7 September, 2009 - A lot of people are finding it hard to comprehend why selected Bhutanese graduates are reluctant to go back and work in India with companies such as Infosys that are leaders in the ICT world.
Given that Infosys provides the best training in the ICT sector for global companies, getting an admission to Infosys is near impossible, especially for Bhutanese students. The offer to get some world-class experience was offered on a plate, yet many have decided not to take it.
The government hoped that graduates would take IT jobs abroad and, after gaining experience and expertise, return home and be a ready force for the upcoming IT park in Thimphu.
According to the graduates, their parents would prefer they join the civil service, which is secure and offers many perks related to training and study tour opportunities. For parents, it is very natural to recommend a work where their children may earn better or become Dashos and be close to them.
But times have changed and the civil service can only absorb a certain number. What the graduates have to do is judge the situation by their own interests and perceptions. The government would have hoped that these graduates working in the Silicon Valley of India would have gained immense exposure to venture into new opportunities.

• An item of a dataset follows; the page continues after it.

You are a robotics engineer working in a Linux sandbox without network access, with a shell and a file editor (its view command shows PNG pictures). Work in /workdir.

Or even refuse to come back and work because of what ICT can offer in the information age.
The young graduates that also did a short training with the Indian ICT companies, unfortunately, failed to understand what they were sent for or didn’t realise its worth. Even after the exposure, they are still uncertain and feel that the civil service is the best job. They are forgetting or have not realised that ICT is Bhutan’s future. And that they were the first lot to get the opportunity makes them more employable.
Communication minister, Lyonpo Nandlal Rai literally begged the students to go back and work and “not waste such an opportunity”. This is because, in two years time, Bhutan’s first IT Park would be ready and they would have been well trained to take up lucrative jobs with the park.
As we head up the information highway, our private sector, the answer to Bhutan’s unemployment problem, needs technical people. The civil service is too small to accommodate a thousand graduates every year. Even money making opportunities, like the senior communication ministry’s officials told the graduates, are outside the civil service.